Residential water consumption (E3) reflects marked scenario dependence as a “rigid demand variable”. In the obstacle model, E3 emerges as a medium- to long-term cumulative constraint. Geodetector reveals significant synergistic enhancement between E3 and factors such as supply–demand ratio (W1) and domestic wastewater discharge volume (E1). Scenario simulations indicate that without strong demand-side management (e.g., B0, B3), the constraining effect of residential water consumption intensifies with advancing urbanization. Under environmental-priority Scenario B2, measures such as tiered water pricing, distribution network leakage reduction, and widespread adoption of water-saving technologies reduce both the deviation degree and interaction intensity of E3. These results demonstrate that residential water demand is policy-responsive and structurally elastic, with its system-level influence depending largely on the rigor and demand-side regulation embedded in each pathway.
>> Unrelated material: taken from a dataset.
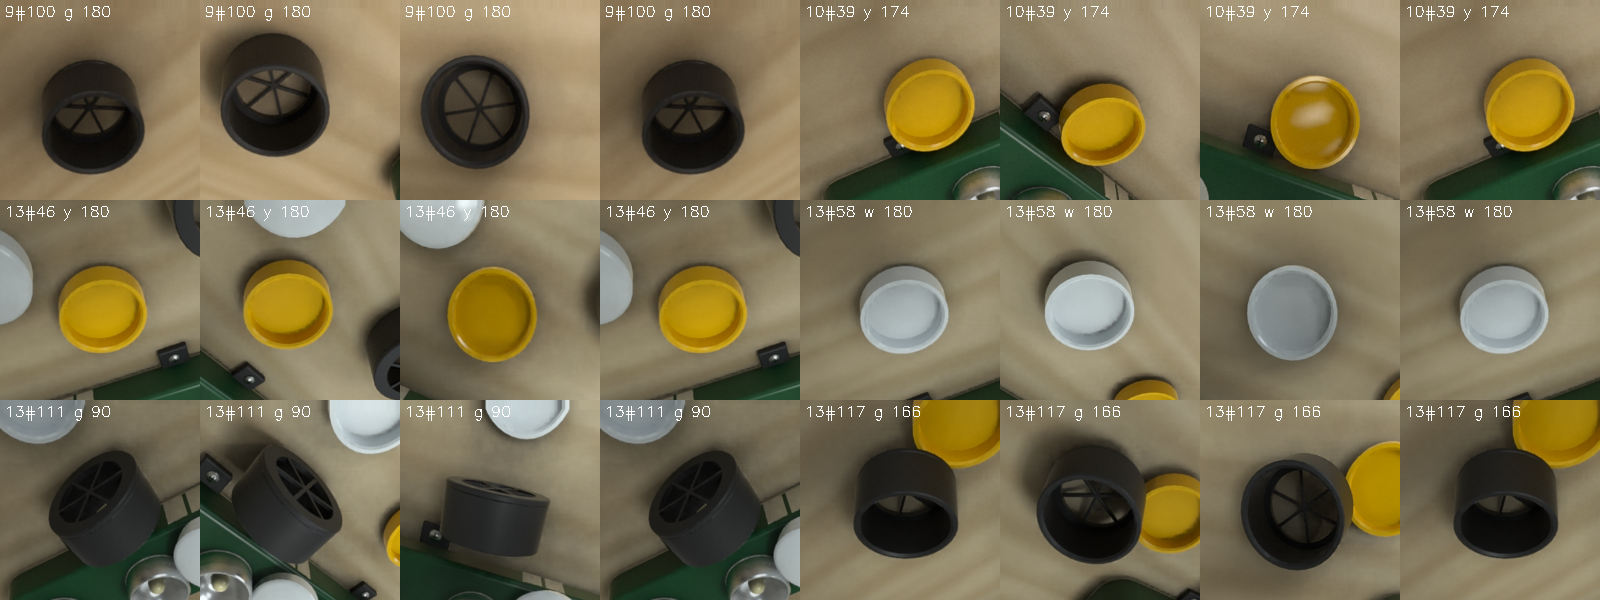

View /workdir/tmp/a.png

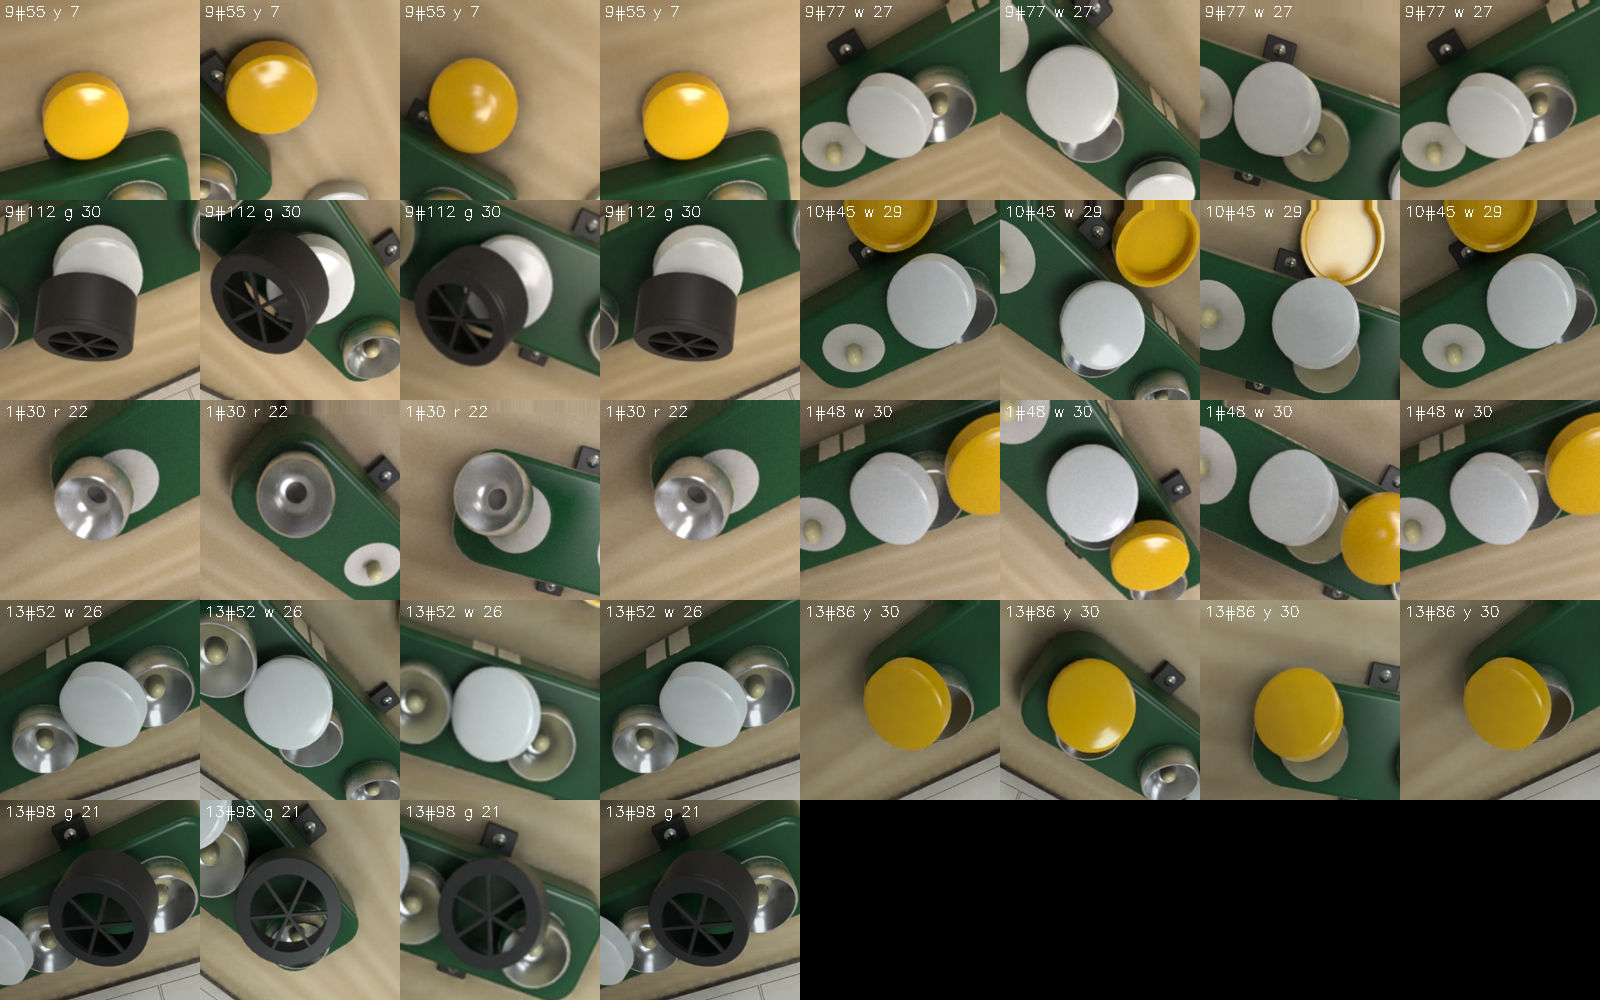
In summary, varying influence intensities of core factors across scenarios stem from heterogeneous responses in three interrelated dimensions: SD-revealed dynamic pathways, Geodetector-identified spatial driving structures, and obstacle model-captured cumulative deviations. Natural supply factors define the upper bound of scenario improvement, demand-expansion factors govern inter-scenario variation, and domestic water-use factors shape adaptability and policy sensitivity of system regulation. Together, these three categories form a dynamic feedback structure underlying WRCC dynamics, providing a mechanistic explanation for why the same factors exhibit divergent sensitivities and constraint strengths under differing development pathways.